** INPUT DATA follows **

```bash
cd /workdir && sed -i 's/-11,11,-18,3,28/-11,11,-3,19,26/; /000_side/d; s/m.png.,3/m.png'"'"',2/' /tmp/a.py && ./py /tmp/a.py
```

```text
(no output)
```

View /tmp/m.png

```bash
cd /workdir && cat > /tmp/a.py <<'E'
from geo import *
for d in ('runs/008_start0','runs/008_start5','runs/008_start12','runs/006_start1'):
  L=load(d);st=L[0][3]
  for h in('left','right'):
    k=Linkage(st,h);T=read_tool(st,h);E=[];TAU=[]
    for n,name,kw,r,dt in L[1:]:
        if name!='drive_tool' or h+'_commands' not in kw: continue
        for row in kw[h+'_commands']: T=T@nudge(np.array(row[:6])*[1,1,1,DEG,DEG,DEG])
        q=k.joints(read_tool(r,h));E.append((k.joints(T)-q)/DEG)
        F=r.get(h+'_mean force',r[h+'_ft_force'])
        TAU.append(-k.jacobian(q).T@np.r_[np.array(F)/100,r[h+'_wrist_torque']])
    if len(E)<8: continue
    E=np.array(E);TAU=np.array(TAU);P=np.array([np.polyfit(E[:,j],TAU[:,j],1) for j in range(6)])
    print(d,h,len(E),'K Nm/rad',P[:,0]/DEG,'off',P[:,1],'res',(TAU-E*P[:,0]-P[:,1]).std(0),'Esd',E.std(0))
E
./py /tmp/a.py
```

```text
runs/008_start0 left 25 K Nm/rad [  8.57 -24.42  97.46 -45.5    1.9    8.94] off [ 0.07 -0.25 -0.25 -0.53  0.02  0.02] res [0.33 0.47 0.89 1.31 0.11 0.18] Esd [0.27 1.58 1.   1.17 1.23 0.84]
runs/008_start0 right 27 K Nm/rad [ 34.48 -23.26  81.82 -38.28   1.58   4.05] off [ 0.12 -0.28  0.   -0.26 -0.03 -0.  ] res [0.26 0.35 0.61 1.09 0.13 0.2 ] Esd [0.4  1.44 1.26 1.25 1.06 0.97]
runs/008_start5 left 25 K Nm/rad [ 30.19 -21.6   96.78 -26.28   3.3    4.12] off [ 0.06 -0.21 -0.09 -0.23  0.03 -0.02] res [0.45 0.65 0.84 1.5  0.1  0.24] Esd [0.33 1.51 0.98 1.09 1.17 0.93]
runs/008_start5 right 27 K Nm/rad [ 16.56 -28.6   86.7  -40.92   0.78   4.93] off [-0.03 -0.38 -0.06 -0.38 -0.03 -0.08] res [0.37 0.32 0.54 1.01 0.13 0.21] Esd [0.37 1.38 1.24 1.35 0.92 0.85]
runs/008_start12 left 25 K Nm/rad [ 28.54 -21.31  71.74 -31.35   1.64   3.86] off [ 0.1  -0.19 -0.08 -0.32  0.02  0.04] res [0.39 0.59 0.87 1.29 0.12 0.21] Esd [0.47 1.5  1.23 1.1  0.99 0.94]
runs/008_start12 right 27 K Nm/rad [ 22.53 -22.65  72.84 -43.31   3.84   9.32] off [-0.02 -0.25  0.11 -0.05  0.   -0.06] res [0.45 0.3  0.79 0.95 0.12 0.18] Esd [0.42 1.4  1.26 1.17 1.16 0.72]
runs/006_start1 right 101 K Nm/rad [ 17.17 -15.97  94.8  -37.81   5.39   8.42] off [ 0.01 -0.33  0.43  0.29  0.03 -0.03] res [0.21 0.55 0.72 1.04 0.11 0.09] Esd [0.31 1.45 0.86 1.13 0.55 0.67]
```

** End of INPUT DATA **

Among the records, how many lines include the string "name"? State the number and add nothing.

2